Account types and the right one for you
In this chapter: Savings, current, salary, and zero-balance accounts · Sweep-in FDs and the auto-conversion options · Interest payment, TDS on FD interest, and the 80TTA deduction
Savings accounts are for individuals; current accounts for businesses (no interest). Salary accounts are zero-balance variants that banks offer to companies as a perk. Beyond the basic types, look at sweep-in features — your savings beyond a threshold automatically becomes a short FD earning higher interest, and gets pulled back if you need it. This is the simplest cash-management upgrade most people never use.
Savings interest above ₹10,000 per year is taxable under Section 80TTA (₹50,000 for senior citizens under 80TTB). FD interest is fully taxable as "income from other sources" and TDS at 10% kicks in once interest crosses ₹40,000 per year (₹50,000 for seniors).

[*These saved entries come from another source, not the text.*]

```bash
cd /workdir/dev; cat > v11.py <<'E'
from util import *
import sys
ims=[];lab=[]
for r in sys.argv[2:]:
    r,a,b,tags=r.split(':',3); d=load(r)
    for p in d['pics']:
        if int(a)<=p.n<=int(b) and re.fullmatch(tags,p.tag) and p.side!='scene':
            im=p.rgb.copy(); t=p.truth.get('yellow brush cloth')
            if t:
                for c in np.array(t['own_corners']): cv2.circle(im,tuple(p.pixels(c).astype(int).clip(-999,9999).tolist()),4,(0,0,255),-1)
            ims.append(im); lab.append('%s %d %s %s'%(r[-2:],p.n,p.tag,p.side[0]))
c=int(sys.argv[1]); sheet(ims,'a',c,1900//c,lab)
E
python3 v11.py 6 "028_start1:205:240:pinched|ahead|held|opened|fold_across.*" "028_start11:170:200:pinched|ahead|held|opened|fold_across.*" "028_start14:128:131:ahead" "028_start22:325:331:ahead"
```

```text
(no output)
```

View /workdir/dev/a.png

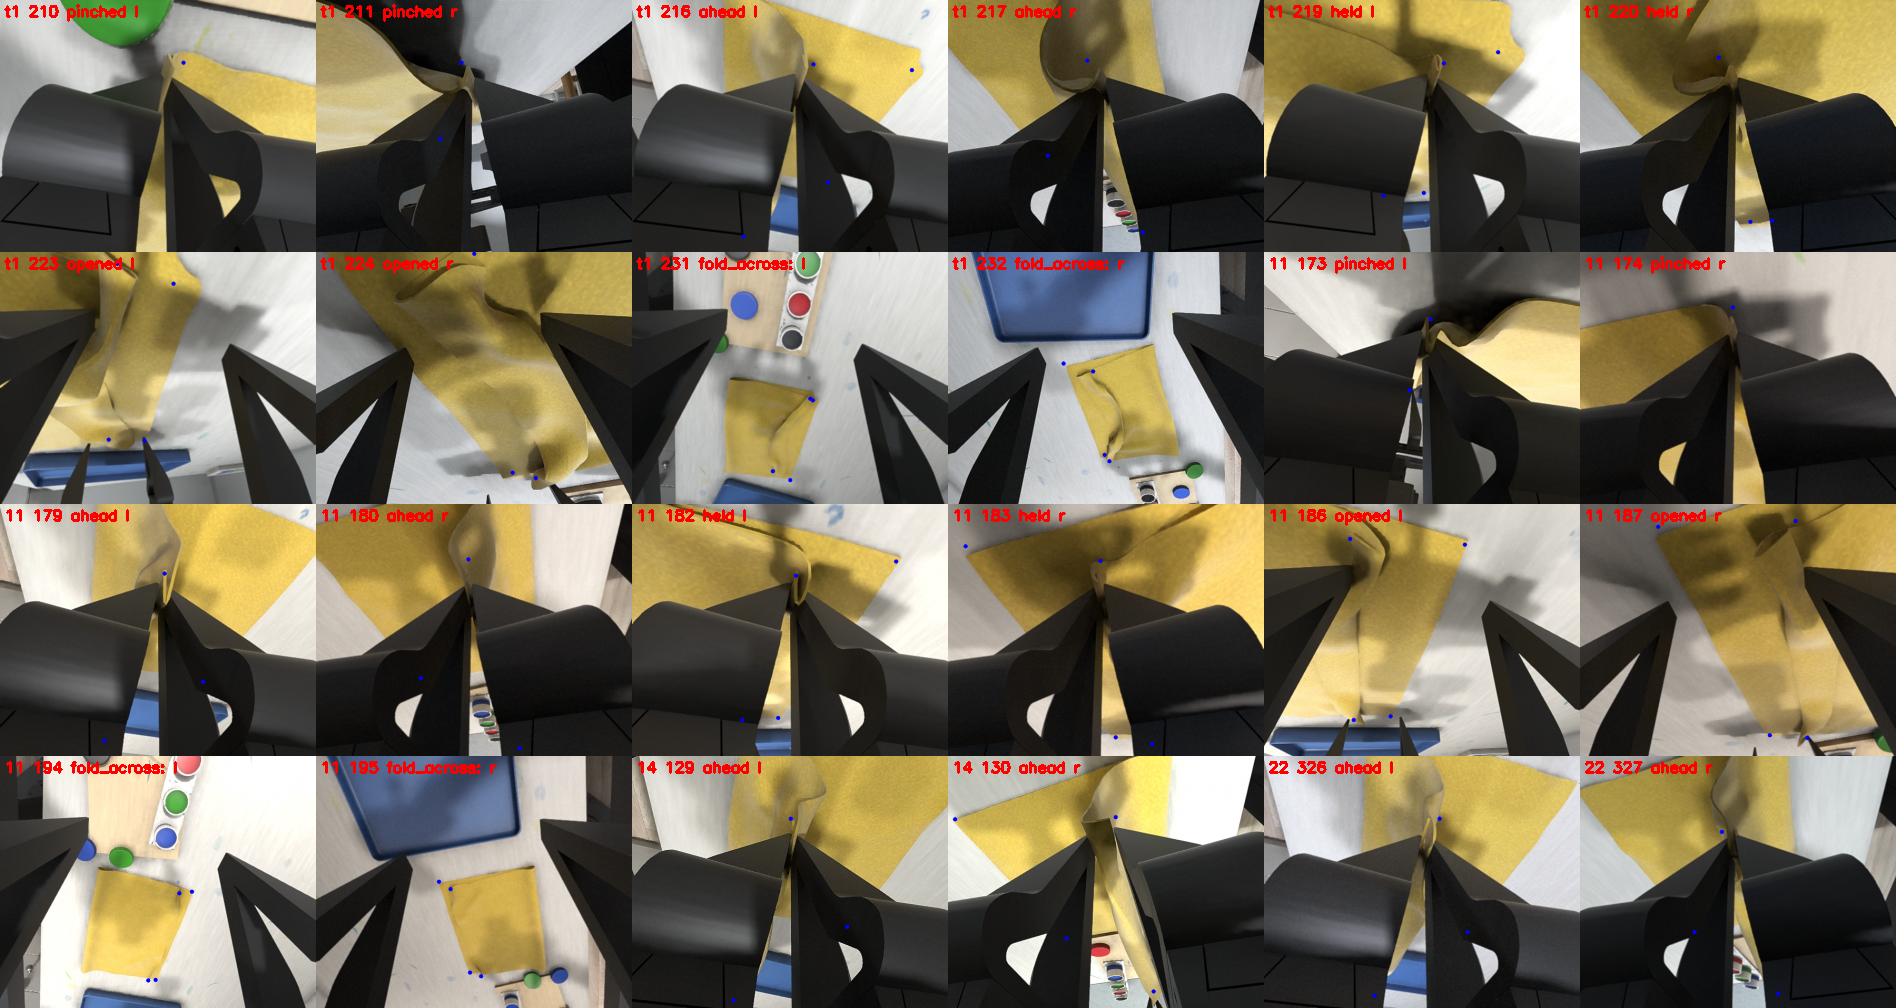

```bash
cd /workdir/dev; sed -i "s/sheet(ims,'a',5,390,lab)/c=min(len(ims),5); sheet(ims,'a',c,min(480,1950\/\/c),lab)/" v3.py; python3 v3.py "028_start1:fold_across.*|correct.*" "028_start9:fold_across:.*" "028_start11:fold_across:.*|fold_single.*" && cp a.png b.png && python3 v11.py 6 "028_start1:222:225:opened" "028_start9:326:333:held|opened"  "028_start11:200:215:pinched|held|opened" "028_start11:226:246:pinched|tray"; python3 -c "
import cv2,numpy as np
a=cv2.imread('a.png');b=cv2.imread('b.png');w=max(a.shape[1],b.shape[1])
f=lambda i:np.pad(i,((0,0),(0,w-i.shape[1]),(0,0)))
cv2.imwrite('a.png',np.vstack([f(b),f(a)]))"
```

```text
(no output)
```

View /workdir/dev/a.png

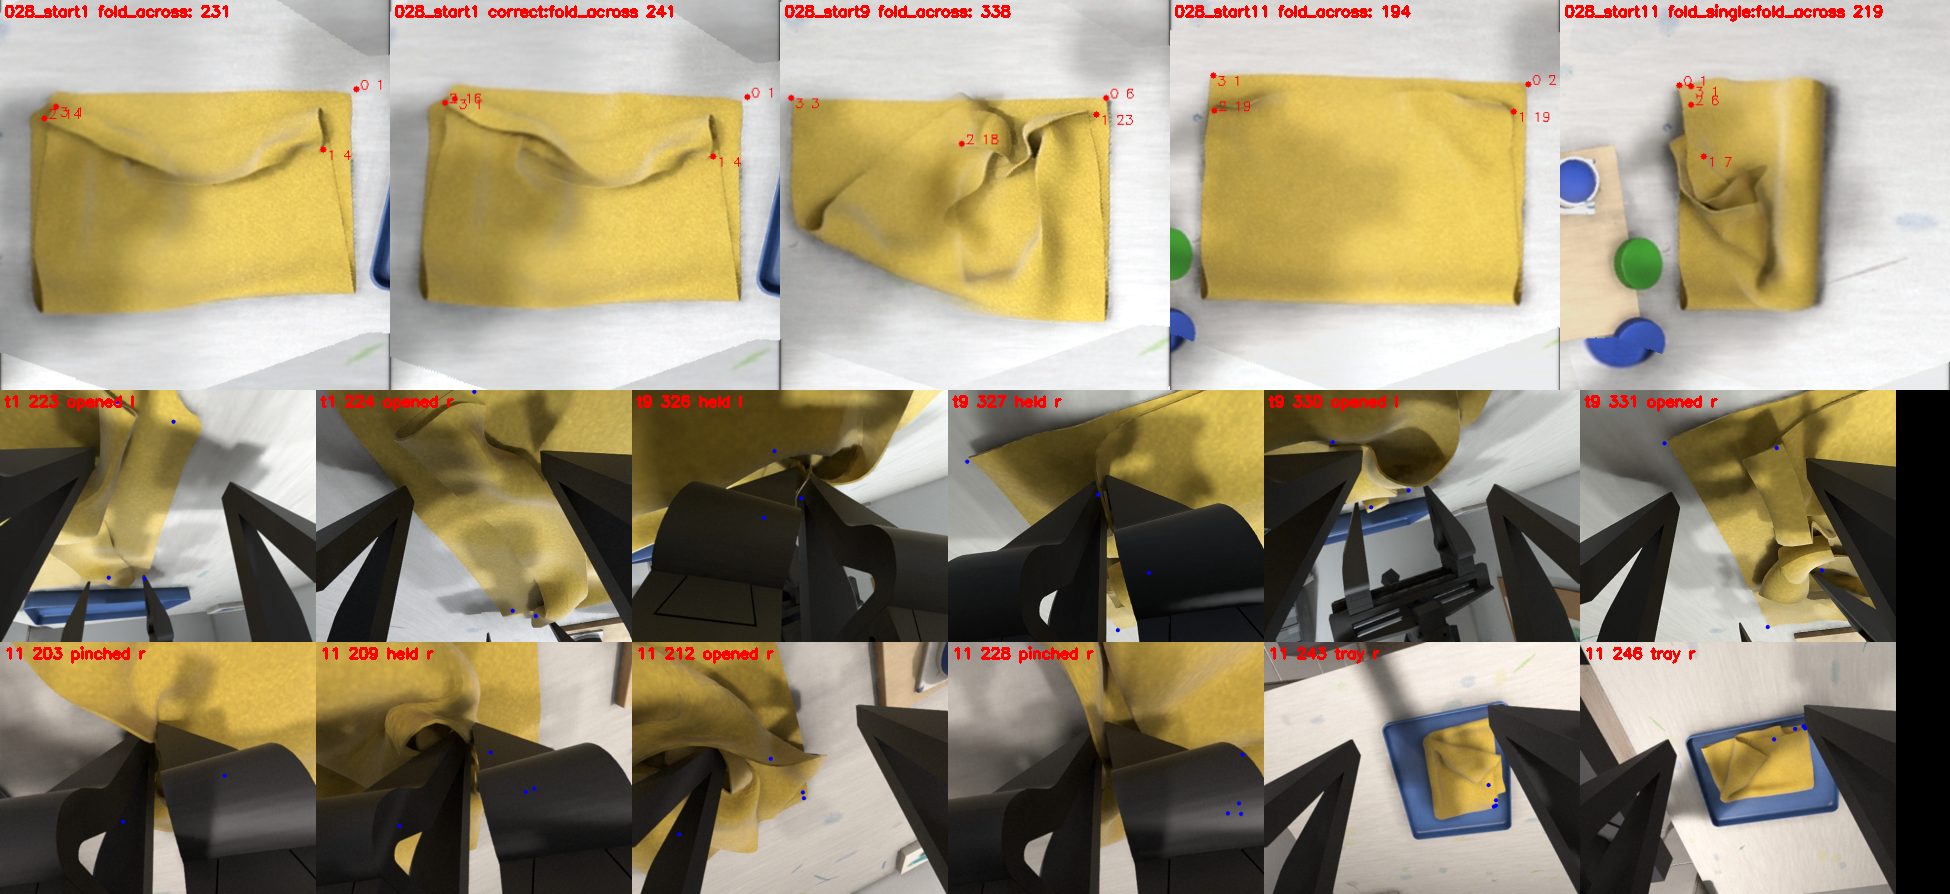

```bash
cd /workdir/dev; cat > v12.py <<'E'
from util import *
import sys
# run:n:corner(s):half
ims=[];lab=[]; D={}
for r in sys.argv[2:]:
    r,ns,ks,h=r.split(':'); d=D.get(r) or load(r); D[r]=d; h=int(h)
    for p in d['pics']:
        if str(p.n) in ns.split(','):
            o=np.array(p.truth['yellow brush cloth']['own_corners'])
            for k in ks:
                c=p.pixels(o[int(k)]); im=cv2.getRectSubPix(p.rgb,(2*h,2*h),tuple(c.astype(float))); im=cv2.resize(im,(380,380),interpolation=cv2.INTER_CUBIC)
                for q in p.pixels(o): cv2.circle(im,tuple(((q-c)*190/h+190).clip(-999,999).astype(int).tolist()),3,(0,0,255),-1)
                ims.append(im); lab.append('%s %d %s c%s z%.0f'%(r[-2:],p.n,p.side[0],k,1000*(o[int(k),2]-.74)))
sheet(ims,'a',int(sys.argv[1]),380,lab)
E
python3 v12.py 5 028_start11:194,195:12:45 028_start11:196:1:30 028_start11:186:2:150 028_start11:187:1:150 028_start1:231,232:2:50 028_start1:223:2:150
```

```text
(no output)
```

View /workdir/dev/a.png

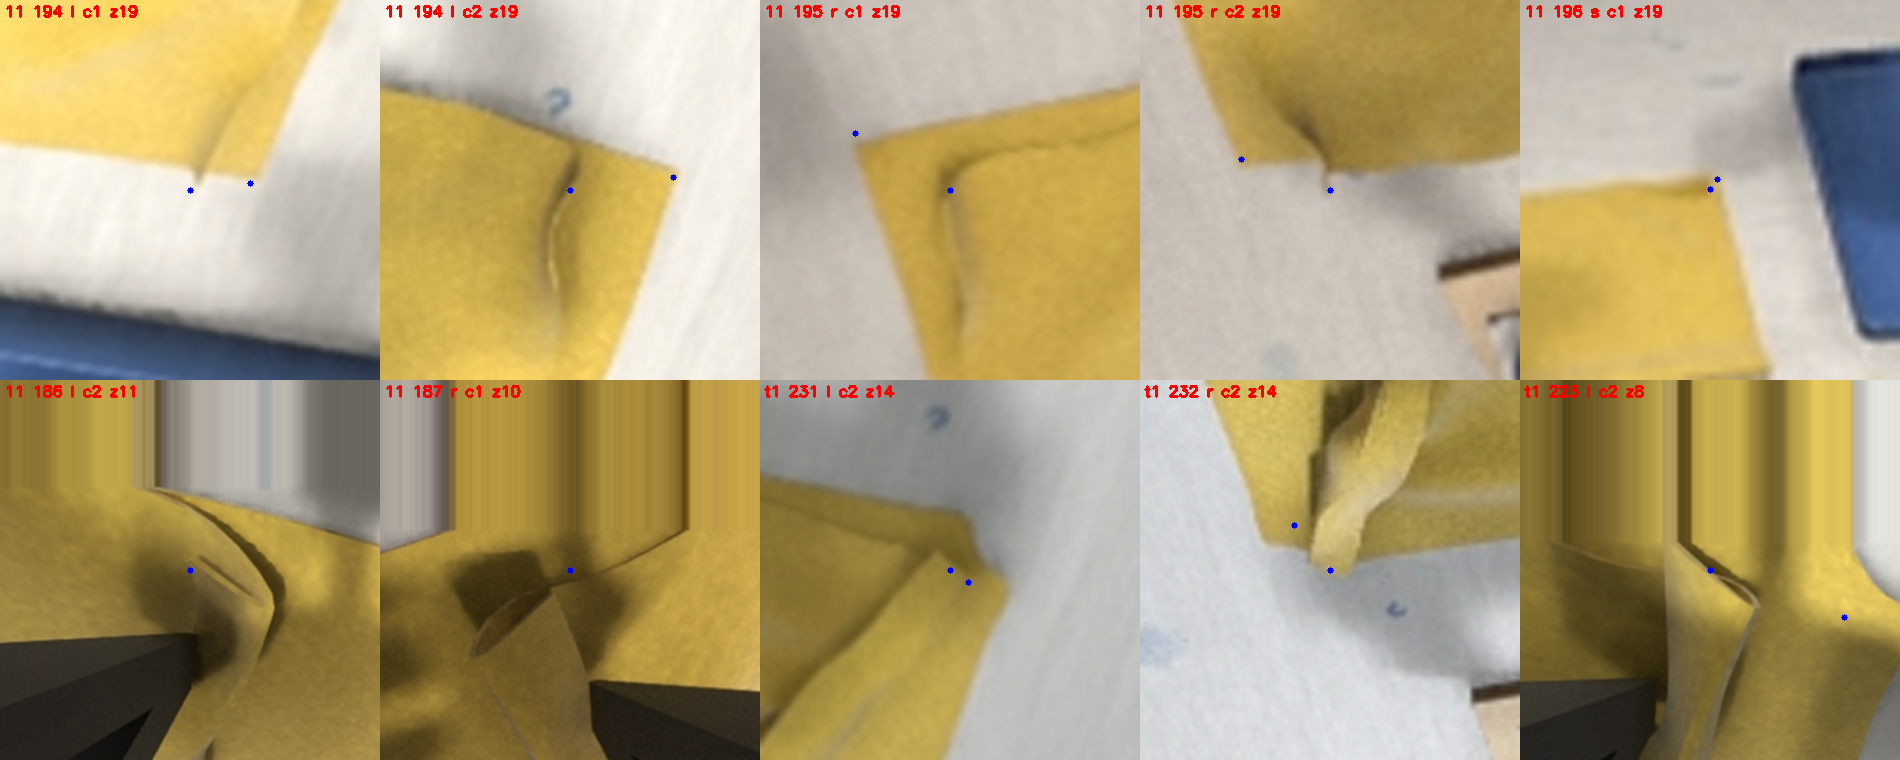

Submit Form 15G/15H if your total income is below the basic exemption, and the bank will not deduct TDS. The TDS is recoverable but eats into your liquidity; it is far better to avoid it where you legally can.
The most underused feature is the linked-FD overdraft: pledge your FD to the bank and borrow up to 90% of its value, paying ~1% over the FD rate. This is cheaper than every other consumer loan in India, never reports as a separate liability on credit reports if structured correctly, and is the right tool for short emergencies — far cheaper than a personal loan or credit-card revolve.